In one way, these strains can be understood as the natural by-product of a society going through massive societal adjustments; the country has been hit with major changes over the past quarter of a century, of which only two already indicate the dramatic extent of such changes:

 The fall of the Berlin Wall in 1989 had a direct impact on the way the remaining apartheid policies in South Africa were set aside in favour of a transition to democracy, which publicly started in February 1990 and culminated just more than four years later in the April 1994 elections (cf. Lombaard 2009a:89-93);

 The 1994 transition from white minority to black majority rule, apart from the most obvious racial parity, also mediated via the 1992 Constitution worldwide trends towards other equalities and urgencies, namely of gender, sexuality, ecology, and such matters. (The open society imagined in this Constitution is demonstrated for instance by the fact that South Africa is the only country that accepts in law both homosexual and polygynous unions - cf. Rabe 2013).
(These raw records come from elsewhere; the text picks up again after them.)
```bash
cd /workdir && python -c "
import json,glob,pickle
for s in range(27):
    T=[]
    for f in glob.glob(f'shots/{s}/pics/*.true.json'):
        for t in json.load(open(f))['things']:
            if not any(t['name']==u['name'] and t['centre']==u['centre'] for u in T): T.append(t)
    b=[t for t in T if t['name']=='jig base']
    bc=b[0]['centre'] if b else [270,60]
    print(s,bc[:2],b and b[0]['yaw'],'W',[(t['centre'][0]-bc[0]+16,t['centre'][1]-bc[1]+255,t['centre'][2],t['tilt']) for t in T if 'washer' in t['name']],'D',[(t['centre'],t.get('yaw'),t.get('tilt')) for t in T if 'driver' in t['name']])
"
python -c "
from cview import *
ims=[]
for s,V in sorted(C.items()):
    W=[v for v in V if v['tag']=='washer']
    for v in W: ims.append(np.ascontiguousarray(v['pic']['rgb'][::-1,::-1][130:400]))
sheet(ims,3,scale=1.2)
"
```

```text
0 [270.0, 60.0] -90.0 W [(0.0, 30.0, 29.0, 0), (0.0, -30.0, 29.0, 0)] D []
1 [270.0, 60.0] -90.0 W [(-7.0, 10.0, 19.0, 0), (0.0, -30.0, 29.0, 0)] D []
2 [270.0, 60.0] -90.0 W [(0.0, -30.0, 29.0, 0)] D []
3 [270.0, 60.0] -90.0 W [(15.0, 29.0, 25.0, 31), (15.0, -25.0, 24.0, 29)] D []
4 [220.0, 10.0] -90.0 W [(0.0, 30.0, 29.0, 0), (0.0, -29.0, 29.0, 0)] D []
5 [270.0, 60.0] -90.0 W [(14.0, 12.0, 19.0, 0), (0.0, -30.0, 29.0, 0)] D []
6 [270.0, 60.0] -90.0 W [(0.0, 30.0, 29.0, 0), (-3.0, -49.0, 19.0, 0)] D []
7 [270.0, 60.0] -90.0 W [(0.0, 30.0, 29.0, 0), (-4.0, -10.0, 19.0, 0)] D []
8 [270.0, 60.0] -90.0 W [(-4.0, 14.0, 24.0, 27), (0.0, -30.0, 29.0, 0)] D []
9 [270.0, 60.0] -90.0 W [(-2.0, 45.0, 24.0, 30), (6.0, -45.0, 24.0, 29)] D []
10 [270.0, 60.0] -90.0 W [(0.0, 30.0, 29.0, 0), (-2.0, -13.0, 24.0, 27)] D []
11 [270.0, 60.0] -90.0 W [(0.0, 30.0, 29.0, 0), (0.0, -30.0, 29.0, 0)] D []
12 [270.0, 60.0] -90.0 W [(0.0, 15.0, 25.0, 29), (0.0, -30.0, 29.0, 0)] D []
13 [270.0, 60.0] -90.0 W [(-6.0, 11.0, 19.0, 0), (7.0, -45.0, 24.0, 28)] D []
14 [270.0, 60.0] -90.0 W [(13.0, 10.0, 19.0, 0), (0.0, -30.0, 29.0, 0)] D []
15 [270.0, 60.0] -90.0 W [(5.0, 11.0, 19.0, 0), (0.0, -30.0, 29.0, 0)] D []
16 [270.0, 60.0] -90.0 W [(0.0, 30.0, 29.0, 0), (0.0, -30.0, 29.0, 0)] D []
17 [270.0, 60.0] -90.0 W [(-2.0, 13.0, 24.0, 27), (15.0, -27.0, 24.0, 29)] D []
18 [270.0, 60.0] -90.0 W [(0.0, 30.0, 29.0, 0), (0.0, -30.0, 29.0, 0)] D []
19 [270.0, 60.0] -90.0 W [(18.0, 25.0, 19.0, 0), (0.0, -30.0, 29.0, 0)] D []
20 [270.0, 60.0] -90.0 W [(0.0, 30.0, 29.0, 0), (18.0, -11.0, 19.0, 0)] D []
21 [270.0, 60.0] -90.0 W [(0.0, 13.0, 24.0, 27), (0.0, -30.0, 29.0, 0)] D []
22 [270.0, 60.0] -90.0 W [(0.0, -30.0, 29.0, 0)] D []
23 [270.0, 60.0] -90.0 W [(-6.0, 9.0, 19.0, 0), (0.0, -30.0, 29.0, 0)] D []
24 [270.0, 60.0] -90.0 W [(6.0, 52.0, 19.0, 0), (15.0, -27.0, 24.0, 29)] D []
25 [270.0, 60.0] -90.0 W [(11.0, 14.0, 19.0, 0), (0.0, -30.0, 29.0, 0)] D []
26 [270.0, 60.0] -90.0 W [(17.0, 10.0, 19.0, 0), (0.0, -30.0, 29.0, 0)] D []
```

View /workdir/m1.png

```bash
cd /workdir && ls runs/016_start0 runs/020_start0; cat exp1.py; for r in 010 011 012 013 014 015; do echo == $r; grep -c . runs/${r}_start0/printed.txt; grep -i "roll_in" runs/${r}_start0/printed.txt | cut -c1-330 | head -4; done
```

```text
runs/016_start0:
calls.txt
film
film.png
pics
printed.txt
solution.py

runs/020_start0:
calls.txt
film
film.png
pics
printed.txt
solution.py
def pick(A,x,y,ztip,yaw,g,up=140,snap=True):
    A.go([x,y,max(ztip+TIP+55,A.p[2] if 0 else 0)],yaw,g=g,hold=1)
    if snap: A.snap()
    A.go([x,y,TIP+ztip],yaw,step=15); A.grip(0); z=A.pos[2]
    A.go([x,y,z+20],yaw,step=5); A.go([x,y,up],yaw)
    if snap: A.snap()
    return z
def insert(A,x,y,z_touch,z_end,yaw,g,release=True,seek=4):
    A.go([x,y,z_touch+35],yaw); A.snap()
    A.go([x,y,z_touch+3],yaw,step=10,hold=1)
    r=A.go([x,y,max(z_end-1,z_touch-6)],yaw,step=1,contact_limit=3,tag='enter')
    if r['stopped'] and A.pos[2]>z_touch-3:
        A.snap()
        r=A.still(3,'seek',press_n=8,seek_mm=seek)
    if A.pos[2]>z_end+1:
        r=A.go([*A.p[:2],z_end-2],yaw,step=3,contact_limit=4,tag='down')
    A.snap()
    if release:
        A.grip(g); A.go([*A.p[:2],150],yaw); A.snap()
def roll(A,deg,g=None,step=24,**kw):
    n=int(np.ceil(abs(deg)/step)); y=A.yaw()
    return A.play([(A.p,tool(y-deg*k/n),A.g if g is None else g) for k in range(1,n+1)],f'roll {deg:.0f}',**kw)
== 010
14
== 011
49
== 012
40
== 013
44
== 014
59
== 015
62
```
These concurrent and causative changes, along with many others, fill the agenda of social identity construction in the South Africa of today in such ways that a matrix of the fluid characteristics can hardly be drawn up with any accuracy. Still, theologians have a strong tradition from the apartheid times, and earlier (pro-apartheid theology itself being highly contextual - Govender 1980:77), of reacting to the prominent socio-political matters of the day. It has become something of a truism to point out that particularly mainline English theology in post-apartheid South Africa had become fairly disoriented without its common enemy of apartheid (e.g. Tutu 1995:95-97). Still, there is a strong sense among all but fringe reactionary theology that theologians should concretely deal with "the litany of pressing socio-economic problems ... [which] are usually listed as 'an inventory of the evils on the continent: HIV/AIDS and other health problems, poverty, war and violence and crime (Rabe & Lombaard 2011:242, drawing on Lombaard 2006:151; De Beer & De Beer 2002:256). In one sense, therefore, the majority of theologians have become liberation theologians; most theology has been contextual and most South African theologians at least intend that their research should "mean something" directly for South African society.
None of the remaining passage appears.